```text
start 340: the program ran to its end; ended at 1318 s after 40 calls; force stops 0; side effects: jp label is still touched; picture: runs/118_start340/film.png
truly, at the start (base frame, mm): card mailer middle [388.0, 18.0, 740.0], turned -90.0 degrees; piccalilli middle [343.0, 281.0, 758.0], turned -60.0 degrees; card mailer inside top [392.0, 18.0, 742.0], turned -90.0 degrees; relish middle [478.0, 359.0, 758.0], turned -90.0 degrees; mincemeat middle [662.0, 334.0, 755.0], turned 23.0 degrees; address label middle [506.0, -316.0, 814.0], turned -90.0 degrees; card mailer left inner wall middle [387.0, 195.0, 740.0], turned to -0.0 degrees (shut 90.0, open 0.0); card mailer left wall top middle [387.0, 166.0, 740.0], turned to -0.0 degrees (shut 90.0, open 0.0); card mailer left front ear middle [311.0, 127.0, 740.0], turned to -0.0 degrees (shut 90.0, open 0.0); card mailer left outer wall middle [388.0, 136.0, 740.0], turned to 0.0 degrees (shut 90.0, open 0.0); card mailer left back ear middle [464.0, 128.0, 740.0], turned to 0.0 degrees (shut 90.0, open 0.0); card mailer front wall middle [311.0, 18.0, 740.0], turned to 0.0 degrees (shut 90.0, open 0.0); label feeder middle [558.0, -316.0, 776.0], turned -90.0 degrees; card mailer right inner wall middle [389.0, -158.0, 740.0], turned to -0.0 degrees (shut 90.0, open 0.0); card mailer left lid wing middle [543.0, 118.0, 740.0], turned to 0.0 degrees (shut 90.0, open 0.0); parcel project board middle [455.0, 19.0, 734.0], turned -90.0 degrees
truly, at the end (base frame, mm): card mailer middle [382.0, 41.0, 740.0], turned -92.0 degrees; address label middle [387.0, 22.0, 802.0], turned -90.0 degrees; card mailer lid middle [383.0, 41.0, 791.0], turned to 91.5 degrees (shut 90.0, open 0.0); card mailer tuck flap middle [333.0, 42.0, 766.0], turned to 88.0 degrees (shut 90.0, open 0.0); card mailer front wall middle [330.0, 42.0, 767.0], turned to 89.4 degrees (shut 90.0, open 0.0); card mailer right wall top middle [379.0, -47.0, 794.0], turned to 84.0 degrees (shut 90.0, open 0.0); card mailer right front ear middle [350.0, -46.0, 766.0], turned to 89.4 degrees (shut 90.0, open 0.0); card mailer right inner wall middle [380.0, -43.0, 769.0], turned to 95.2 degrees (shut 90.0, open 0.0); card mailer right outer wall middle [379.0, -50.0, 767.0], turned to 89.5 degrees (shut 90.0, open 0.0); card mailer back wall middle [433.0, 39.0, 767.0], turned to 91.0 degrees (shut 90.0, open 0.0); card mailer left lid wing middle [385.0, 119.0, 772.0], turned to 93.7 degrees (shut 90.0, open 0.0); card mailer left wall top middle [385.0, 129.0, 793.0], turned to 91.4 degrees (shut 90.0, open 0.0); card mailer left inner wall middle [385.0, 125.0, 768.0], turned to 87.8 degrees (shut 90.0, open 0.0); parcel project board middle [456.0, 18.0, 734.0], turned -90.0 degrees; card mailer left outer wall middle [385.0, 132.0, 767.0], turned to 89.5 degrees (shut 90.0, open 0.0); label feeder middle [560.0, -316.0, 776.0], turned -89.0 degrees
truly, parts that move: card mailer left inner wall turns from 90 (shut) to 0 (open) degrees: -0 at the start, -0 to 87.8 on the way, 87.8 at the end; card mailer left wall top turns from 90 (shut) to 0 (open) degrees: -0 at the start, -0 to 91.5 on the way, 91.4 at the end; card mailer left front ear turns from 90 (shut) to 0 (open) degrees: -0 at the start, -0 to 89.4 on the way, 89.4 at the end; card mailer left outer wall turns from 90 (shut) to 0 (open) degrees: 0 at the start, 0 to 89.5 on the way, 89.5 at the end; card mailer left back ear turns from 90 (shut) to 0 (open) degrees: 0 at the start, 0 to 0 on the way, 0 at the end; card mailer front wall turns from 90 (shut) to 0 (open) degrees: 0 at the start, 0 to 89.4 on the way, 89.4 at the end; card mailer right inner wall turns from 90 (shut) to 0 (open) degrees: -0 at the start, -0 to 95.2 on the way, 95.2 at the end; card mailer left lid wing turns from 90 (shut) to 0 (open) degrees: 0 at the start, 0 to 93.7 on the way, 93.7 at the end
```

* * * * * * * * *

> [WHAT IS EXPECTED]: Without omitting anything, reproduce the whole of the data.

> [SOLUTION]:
```text
start 340: the program ran to its end; ended at 1318 s after 40 calls; force stops 0; side effects: jp label is still touched; picture: runs/118_start340/film.png
truly, at the start (base frame, mm): card mailer middle [388.0, 18.0, 740.0], turned -90.0 degrees; piccalilli middle [343.0, 281.0, 758.0], turned -60.0 degrees; card mailer inside top [392.0, 18.0, 742.0], turned -90.0 degrees; relish middle [478.0, 359.0, 758.0], turned -90.0 degrees; mincemeat middle [662.0, 334.0, 755.0], turned 23.0 degrees; address label middle [506.0, -316.0, 814.0], turned -90.0 degrees; card mailer left inner wall middle [387.0, 195.0, 740.0], turned to -0.0 degrees (shut 90.0, open 0.0); card mailer left wall top middle [387.0, 166.0, 740.0], turned to -0.0 degrees (shut 90.0, open 0.0); card mailer left front ear middle [311.0, 127.0, 740.0], turned to -0.0 degrees (shut 90.0, open 0.0); card mailer left outer wall middle [388.0, 136.0, 740.0], turned to 0.0 degrees (shut 90.0, open 0.0); card mailer left back ear middle [464.0, 128.0, 740.0], turned to 0.0 degrees (shut 90.0, open 0.0); card mailer front wall middle [311.0, 18.0, 740.0], turned to 0.0 degrees (shut 90.0, open 0.0); label feeder middle [558.0, -316.0, 776.0], turned -90.0 degrees; card mailer right inner wall middle [389.0, -158.0, 740.0], turned to -0.0 degrees (shut 90.0, open 0.0); card mailer left lid wing middle [543.0, 118.0, 740.0], turned to 0.0 degrees (shut 90.0, open 0.0); parcel project board middle [455.0, 19.0, 734.0], turned -90.0 degrees
truly, at the end (base frame, mm): card mailer middle [382.0, 41.0, 740.0], turned -92.0 degrees; address label middle [387.0, 22.0, 802.0], turned -90.0 degrees; card mailer lid middle [383.0, 41.0, 791.0], turned to 91.5 degrees (shut 90.0, open 0.0); card mailer tuck flap middle [333.0, 42.0, 766.0], turned to 88.0 degrees (shut 90.0, open 0.0); card mailer front wall middle [330.0, 42.0, 767.0], turned to 89.4 degrees (shut 90.0, open 0.0); card mailer right wall top middle [379.0, -47.0, 794.0], turned to 84.0 degrees (shut 90.0, open 0.0); card mailer right front ear middle [350.0, -46.0, 766.0], turned to 89.4 degrees (shut 90.0, open 0.0); card mailer right inner wall middle [380.0, -43.0, 769.0], turned to 95.2 degrees (shut 90.0, open 0.0); card mailer right outer wall middle [379.0, -50.0, 767.0], turned to 89.5 degrees (shut 90.0, open 0.0); card mailer back wall middle [433.0, 39.0, 767.0], turned to 91.0 degrees (shut 90.0, open 0.0); card mailer left lid wing middle [385.0, 119.0, 772.0], turned to 93.7 degrees (shut 90.0, open 0.0); card mailer left wall top middle [385.0, 129.0, 793.0], turned to 91.4 degrees (shut 90.0, open 0.0); card mailer left inner wall middle [385.0, 125.0, 768.0], turned to 87.8 degrees (shut 90.0, open 0.0); parcel project board middle [456.0, 18.0, 734.0], turned -90.0 degrees; card mailer left outer wall middle [385.0, 132.0, 767.0], turned to 89.5 degrees (shut 90.0, open 0.0); label feeder middle [560.0, -316.0, 776.0], turned -89.0 degrees
truly, parts that move: card mailer left inner wall turns from 90 (shut) to 0 (open) degrees: -0 at the start, -0 to 87.8 on the way, 87.8 at the end; card mailer left wall top turns from 90 (shut) to 0 (open) degrees: -0 at the start, -0 to 91.5 on the way, 91.4 at the end; card mailer left front ear turns from 90 (shut) to 0 (open) degrees: -0 at the start, -0 to 89.4 on the way, 89.4 at the end; card mailer left outer wall turns from 90 (shut) to 0 (open) degrees: 0 at the start, 0 to 89.5 on the way, 89.5 at the end; card mailer left back ear turns from 90 (shut) to 0 (open) degrees: 0 at the start, 0 to 0 on the way, 0 at the end; card mailer front wall turns from 90 (shut) to 0 (open) degrees: 0 at the start, 0 to 89.4 on the way, 89.4 at the end; card mailer right inner wall turns from 90 (shut) to 0 (open) degrees: -0 at the start, -0 to 95.2 on the way, 95.2 at the end; card mailer left lid wing turns from 90 (shut) to 0 (open) degrees: 0 at the start, 0 to 93.7 on the way, 93.7 at the end
```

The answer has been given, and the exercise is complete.